Before attending the CSO concert this evening, we went to the rehearsal in the morning and the pre-concert lecture. Both were very interesting; however, I learned more about the story behind the music than is good for anybody's mental health.
The concert included works by Dvorák and Janacek. Both of them continued this weeks Chicago tradition of psychopathic stories about psychopathic characters. I commented on "The Pillowman" and "Salome" earlier this week.

The Dvorák piece (The Golden Spinning Wheel, Op. 109) tells of a young king who falls in love with a girl. She is murdered and dismembered by her stepmother who sends her own daughter off to marry the king. The girl's feet, hands, and eyes are later sent along to the king’s castle. An old man finds the rest of her remains and undertakes a makeover process that involves a golden spinning wheel.
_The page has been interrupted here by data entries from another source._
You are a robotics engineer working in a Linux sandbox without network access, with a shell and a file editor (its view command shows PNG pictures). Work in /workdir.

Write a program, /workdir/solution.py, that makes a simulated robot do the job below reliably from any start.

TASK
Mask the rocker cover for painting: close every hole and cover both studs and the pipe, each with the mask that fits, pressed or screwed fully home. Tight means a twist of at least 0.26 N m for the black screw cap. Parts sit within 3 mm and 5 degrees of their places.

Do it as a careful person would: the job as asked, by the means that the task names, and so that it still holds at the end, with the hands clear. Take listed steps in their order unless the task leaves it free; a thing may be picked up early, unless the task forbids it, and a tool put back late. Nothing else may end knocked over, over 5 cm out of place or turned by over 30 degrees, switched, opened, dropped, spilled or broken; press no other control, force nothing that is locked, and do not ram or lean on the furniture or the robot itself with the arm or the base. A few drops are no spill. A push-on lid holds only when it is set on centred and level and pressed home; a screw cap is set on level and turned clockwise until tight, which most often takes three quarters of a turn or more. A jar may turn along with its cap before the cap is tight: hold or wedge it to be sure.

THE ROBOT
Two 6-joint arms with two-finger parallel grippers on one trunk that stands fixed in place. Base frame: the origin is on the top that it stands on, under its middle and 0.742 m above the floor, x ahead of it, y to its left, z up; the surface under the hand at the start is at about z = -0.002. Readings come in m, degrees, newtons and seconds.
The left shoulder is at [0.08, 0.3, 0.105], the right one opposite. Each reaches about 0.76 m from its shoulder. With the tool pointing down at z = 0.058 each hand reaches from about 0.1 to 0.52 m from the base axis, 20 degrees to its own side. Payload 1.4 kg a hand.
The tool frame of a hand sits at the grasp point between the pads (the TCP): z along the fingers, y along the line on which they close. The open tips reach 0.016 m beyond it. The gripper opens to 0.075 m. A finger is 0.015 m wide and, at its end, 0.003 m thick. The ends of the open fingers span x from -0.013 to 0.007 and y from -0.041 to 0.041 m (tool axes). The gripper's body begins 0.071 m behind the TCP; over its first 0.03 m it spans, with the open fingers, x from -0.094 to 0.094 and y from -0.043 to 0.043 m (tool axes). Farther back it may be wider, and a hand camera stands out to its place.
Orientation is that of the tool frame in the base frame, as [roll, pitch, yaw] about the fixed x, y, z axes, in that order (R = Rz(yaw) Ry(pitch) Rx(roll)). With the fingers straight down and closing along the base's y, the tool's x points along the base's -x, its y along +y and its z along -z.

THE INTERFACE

After much mucking around, the king races to the forest where he finds the original girl alive and well after the makeover! "Although the King has the murderers torn apart by wolves, Dvořák’s ending is uncomplicated and unequivocally happy." In summary this is how Phillip Huscher (the program annotator for the Chicago Symphony Orchestra) describes the work. Honest. I could not make this up.

"Jenůfa is Janáček's tragic tale of repression, infanticide, and redemption" says the teaser on the CSO website. No kidding. We saw act II (no redemption yet). Here, the step-mother kills her daughter's illegitimate child who was fathered by her nephew whose older brother slashed the daughter's face because he was in love with her and he did not want his brother to be married to her while she was beautiful. As a reward, the step-mother offers the daughter to the slashing brother as a bride.

What has gotten into the producers of Chicago art this week? Halloween, maybe?